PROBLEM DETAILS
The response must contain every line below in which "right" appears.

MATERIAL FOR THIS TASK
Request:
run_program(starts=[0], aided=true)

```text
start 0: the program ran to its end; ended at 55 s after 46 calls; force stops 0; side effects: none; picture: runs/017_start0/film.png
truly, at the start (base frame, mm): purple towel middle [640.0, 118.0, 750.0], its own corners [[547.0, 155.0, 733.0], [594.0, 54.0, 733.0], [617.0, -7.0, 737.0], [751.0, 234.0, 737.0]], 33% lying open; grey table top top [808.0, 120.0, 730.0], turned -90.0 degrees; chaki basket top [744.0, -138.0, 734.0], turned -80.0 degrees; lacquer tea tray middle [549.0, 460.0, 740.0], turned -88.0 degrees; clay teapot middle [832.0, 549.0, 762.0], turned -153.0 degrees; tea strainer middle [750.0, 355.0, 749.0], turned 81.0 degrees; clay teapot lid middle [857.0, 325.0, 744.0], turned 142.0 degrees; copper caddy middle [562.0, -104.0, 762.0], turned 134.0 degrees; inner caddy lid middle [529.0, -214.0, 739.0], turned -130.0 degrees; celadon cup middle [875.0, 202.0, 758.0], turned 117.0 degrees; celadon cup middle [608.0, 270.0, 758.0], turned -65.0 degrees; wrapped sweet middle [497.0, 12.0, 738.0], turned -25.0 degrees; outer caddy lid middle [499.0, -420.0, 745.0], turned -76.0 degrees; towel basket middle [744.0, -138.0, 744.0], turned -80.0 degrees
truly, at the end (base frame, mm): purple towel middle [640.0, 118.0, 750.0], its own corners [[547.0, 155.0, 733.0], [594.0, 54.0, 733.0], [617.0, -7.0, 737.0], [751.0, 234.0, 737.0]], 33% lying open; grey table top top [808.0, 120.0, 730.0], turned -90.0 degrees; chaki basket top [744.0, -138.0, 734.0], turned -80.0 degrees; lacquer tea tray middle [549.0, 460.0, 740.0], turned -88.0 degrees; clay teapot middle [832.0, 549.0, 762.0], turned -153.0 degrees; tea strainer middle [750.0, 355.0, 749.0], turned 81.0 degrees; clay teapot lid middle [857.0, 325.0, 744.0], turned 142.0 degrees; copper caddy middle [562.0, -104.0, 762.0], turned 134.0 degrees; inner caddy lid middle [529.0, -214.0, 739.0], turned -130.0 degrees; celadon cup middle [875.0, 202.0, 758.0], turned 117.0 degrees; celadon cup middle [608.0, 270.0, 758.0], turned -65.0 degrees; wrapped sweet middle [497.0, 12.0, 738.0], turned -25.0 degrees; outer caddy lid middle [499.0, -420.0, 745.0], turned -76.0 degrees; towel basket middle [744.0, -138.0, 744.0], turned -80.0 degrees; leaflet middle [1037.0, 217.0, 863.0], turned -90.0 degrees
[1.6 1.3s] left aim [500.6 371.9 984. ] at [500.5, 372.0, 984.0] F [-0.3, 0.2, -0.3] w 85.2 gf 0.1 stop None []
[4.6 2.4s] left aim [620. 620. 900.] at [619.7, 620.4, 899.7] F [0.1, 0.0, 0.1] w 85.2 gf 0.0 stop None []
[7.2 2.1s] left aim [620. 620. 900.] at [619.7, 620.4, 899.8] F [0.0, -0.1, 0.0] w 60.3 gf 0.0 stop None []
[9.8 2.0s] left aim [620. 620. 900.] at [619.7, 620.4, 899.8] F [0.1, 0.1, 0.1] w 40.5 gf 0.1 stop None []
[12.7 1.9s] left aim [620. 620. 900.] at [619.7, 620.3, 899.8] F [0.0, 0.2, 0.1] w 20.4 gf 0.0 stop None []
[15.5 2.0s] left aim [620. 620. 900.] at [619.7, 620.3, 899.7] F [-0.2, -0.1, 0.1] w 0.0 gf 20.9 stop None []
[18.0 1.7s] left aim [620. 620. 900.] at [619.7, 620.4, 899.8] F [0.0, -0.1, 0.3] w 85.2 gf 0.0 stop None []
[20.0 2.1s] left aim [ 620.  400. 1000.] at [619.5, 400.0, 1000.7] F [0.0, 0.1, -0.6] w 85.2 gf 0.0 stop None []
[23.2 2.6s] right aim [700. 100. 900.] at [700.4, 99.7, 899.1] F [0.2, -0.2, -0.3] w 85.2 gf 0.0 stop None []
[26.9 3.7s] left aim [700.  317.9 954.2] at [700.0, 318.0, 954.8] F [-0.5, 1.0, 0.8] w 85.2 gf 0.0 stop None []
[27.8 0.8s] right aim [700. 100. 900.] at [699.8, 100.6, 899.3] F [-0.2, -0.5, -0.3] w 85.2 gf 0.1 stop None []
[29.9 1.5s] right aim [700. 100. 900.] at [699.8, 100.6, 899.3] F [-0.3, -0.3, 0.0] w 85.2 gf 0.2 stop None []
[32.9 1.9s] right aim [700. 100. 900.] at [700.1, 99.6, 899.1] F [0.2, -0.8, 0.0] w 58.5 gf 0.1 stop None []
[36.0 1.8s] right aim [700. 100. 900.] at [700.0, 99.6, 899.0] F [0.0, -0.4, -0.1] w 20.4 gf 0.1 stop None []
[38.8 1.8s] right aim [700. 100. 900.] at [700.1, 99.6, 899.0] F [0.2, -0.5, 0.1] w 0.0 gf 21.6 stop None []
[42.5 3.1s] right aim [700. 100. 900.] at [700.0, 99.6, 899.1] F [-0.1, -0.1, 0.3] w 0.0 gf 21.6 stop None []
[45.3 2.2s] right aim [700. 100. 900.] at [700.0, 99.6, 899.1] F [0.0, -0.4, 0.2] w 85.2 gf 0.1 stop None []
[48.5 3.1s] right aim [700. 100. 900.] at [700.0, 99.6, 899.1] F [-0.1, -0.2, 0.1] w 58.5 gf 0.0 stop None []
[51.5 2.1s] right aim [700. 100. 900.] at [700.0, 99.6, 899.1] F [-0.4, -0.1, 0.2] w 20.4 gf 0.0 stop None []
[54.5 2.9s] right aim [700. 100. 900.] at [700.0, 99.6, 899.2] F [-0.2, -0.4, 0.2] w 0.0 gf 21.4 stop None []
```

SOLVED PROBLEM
[23.2 2.6s] right aim [700. 100. 900.] at [700.4, 99.7, 899.1] F [0.2, -0.2, -0.3] w 85.2 gf 0.0 stop None []
[27.8 0.8s] right aim [700. 100. 900.] at [699.8, 100.6, 899.3] F [-0.2, -0.5, -0.3] w 85.2 gf 0.1 stop None []
[29.9 1.5s] right aim [700. 100. 900.] at [699.8, 100.6, 899.3] F [-0.3, -0.3, 0.0] w 85.2 gf 0.2 stop None []
[32.9 1.9s] right aim [700. 100. 900.] at [700.1, 99.6, 899.1] F [0.2, -0.8, 0.0] w 58.5 gf 0.1 stop None []
[36.0 1.8s] right aim [700. 100. 900.] at [700.0, 99.6, 899.0] F [0.0, -0.4, -0.1] w 20.4 gf 0.1 stop None []
[38.8 1.8s] right aim [700. 100. 900.] at [700.1, 99.6, 899.0] F [0.2, -0.5, 0.1] w 0.0 gf 21.6 stop None []
[42.5 3.1s] right aim [700. 100. 900.] at [700.0, 99.6, 899.1] F [-0.1, -0.1, 0.3] w 0.0 gf 21.6 stop None []
[45.3 2.2s] right aim [700. 100. 900.] at [700.0, 99.6, 899.1] F [0.0, -0.4, 0.2] w 85.2 gf 0.1 stop None []
[48.5 3.1s] right aim [700. 100. 900.] at [700.0, 99.6, 899.1] F [-0.1, -0.2, 0.1] w 58.5 gf 0.0 stop None []
[51.5 2.1s] right aim [700. 100. 900.] at [700.0, 99.6, 899.1] F [-0.4, -0.1, 0.2] w 20.4 gf 0.0 stop None []
[54.5 2.9s] right aim [700. 100. 900.] at [700.0, 99.6, 899.2] F [-0.2, -0.4, 0.2] w 0.0 gf 21.4 stop None []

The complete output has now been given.